Lab 5 – Serial Poll Bytes - Device Status

 I. Objective:

To give the student a lesson in the use of serial poll bytes and how to control use serial poll bytes and Device status to monitor instrument events and status.

II. Procedure:

In this lab, you will monitor the status of the Lock-in Amplifier and report the status to the User using a VI. The VI must

  1. Monitor the Status byte and display this information on the VI front panel as a series of LED lights. You are REQUIRED to use either an ARRAY or CLUSTER data format for the status byte.
  2. As a separate monitor, display a boolean indicator (LED is fine) which indicates if the Lockin is overloaded or unlocked. (For LOCK-IN operation, these are the most important status conditions.)
  3. In your implementation of the reading of the status, think about how often and where in the VI's logic sequence you should check the status of the instrument. Clearly, checking it too often slows down the VI execution while not checking it often enough may result in missing a critical instrument error.
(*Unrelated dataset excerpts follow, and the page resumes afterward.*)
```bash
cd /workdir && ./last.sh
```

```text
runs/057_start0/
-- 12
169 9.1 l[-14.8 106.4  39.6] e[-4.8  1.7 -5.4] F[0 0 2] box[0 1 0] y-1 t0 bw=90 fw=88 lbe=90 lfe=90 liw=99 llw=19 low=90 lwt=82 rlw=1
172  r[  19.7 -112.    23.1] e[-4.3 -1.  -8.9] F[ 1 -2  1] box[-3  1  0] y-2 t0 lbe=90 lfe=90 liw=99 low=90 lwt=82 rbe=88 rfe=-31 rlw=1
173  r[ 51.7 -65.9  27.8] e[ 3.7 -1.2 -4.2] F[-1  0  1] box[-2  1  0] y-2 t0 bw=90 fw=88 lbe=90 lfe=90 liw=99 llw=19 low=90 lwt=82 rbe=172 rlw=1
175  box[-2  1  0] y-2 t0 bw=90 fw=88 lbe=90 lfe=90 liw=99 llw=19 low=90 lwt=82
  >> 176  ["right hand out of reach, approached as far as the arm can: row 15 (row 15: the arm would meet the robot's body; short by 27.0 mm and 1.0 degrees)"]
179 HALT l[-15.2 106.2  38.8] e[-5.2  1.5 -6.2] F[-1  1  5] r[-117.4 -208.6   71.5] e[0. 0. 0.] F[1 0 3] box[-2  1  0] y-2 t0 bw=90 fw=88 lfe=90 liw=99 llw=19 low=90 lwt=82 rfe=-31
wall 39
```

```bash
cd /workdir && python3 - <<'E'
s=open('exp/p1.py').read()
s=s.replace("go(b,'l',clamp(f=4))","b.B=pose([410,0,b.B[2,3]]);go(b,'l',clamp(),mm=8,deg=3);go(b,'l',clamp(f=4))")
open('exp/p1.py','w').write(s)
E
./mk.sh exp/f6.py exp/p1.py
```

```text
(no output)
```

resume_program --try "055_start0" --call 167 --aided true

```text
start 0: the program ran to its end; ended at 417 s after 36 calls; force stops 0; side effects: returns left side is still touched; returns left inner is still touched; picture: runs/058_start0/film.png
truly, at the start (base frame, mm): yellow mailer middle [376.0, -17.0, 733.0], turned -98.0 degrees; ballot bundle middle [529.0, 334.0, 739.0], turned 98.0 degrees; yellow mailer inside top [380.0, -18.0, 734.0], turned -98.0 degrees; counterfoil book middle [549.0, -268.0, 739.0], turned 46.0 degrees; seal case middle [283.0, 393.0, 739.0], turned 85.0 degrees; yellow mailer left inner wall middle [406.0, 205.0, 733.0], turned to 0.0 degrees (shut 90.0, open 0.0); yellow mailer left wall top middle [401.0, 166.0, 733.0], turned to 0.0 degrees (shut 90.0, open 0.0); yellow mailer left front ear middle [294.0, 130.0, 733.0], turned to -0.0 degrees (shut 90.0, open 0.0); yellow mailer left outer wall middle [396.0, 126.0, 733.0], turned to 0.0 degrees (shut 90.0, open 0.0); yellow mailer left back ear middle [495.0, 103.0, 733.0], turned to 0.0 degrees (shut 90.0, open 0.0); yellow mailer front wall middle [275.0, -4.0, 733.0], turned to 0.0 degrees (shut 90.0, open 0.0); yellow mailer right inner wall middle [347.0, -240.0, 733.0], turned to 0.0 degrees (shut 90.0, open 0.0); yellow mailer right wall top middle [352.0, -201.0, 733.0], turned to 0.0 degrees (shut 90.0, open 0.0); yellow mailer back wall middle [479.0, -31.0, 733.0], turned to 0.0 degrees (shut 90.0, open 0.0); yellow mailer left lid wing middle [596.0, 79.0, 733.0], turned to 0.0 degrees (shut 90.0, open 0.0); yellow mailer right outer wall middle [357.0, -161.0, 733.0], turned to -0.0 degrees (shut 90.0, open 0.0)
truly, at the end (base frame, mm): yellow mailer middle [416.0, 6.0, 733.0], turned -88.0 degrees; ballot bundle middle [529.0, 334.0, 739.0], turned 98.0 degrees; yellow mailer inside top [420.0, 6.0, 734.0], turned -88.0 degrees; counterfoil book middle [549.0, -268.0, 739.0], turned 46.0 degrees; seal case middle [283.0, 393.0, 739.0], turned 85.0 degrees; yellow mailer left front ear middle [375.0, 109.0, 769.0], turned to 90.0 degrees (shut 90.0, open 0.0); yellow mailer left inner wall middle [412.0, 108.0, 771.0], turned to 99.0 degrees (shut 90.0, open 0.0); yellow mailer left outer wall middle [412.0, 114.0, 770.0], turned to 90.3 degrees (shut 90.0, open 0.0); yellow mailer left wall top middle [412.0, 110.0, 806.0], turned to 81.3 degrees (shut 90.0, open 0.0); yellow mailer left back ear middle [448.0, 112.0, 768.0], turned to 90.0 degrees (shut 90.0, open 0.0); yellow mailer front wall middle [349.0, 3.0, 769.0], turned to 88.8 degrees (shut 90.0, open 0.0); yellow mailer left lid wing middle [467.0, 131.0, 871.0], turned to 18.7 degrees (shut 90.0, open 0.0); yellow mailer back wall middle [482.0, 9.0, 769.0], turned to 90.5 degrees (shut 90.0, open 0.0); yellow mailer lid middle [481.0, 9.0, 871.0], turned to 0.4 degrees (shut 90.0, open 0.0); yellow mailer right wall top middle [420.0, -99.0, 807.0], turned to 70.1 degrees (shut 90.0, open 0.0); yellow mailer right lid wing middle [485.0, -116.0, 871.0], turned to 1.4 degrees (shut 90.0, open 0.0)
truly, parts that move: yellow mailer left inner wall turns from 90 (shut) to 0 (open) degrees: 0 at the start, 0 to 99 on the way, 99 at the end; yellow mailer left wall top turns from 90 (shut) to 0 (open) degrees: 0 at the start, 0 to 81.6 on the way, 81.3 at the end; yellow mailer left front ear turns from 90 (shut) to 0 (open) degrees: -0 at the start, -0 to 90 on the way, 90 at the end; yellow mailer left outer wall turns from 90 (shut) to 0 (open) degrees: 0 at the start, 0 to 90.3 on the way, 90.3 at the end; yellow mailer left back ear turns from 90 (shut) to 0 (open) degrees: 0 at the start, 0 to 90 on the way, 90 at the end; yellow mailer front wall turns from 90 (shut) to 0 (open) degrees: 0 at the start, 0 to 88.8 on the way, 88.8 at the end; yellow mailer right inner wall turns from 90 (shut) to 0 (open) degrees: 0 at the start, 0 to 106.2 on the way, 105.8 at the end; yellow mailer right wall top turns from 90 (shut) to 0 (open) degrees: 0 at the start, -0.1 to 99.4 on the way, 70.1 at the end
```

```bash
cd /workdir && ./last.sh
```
Additional information and a copy of this lab is located at:

http://web.njit.edu/~gnita/VI/OPSE310/OPSE310lab_5.htm

Submit the created VI or VIs by attaching them to an e-mail document that contains the answers to the discussion questions below. (Note that you can either attach the VI or zip the VIs by using WinZIP). E-mail the answers to the discussion questions and the VI or VIs to:

gnita@njit.edu

III. Discussion:

  1. In a more sophisticated version of this lab, if an OVERLOAD status condition is detected by the VI, what action should the VI take? Eg. warn the user? Change the sensitivity settings? Change the time constants?
  2. In this lab, you were required to use an ARRAY or CLUSTER data structure for the status byte. Is there an advantage to using this data structure for the status byte rather than using 8 separate boolean structures?